Сына Мишю, о котором Лоранса заботилась как о собственном ребенке, в 1817 году приняли в сословие адвокатов. После двухлетней практики он был назначен сверхштатным судьей в Алансонский суд, а оттуда в 1827 году переведен на должность королевского прокурора в суд города Арси. Лоранса, взявшая на себя заботы о состоянии Мишю, вручила юноше в день его совершеннолетия документы на получение двенадцати тысяч франков ренты; позже она женила его на богатой невесте, мадмуазель Жирель из Труа. Маркиз де Сен-Синь скончался в 1829 году на руках у Лорансы и своих родителей, окруженный обожавшими его детьми. К тому времени еще никому не удалось проникнуть в тайну похищения сенатора. Людовик XVIII был готов загладить горести, причиненные этими событиями; но в разговорах с маркизой де Сен-Синь он всегда избегал касаться причин похищения Малена, и маркиза стала считать его соучастником этого темного дела.

ЭПИЛОГ

Покойный маркиз де Сен-Синь истратил все свои сбережения, а также сбережения родителей на покупку роскошного особняка на улице Фобур-дю-Руль, который был им присоединен к большому майорату, служившему основою для его пэрства. Тогда стала понятна причина несносной скаредности маркиза и его родителей, которая часто так огорчала Лорансу. После приобретения особняка молодая маркиза, жившая в своем имении и копившая там деньги для детей, предпочитала проводить зимы в Париже, тем более что ее дочь Берта и сын Поль достигли того возраста, когда надо было позаботиться об их образовании. Маркиза де Сен-Синь мало выезжала в свет. Муж не мог не понимать, как глубока печаль, живущая в ее сердце, но он выказывал по отношению к жене самую чуткую деликатность и до конца жизни остался верен своей единственной любви. Этот достойный человек, одно время недостаточно ею оцененный, в последние годы встречал со стороны благородной дочери Сен-Синей такую же любовь, какую сам питал к ней, — словом, муж Лорансы был вполне счастлив. Лоранса жила главным образом интересами семьи. И в Париже не найдется другой женщины, которую так любили бы ее друзья и так уважали все окружающие. Бывать в ее доме почитается за честь. Кроткая, снисходительная, умная, а главное — простая, она нравится всем избранным натурам, она притягивает их, несмотря на свою затаенную скорбь; но каждый словно оберегает эту столь сильную женщину, а сознание тайного покровительства и придает, быть может, дружбе с ней особую привлекательность. Ее жизнь, полная страданий в юности, на склоне лет становится ясной и безмятежной. Горести ее всем известны.

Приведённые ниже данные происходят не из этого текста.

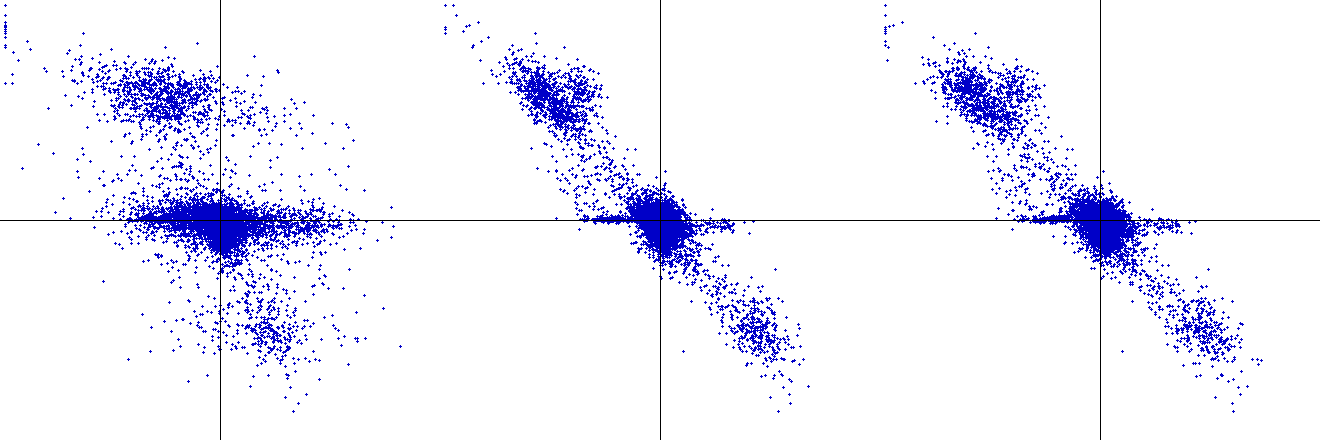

Никто не спрашивает у нее, чей портрет работы Робера Лефевра, с тех пор как погиб Мишю, висит в гостиной, являясь ее главным и траурным украшением. Лицо Лорансы приобрело зрелость с трудом взращенного плода. Какая-то сосредоточенная гордость украшает ныне это страдальческое чело. К тому времени, когда маркиза стала принимать в Париже, ее состояние, приумноженное благодаря закону о возмещении убытков, давало ей до двухсот тысяч франков ренты, не считая жалованья, получаемого мужем. К Лорансе перешли миллион сто франков, оставленные Симезами. С тех пор она тратила по сто тысяч франков в год, а остальное откладывала на приданое Берте.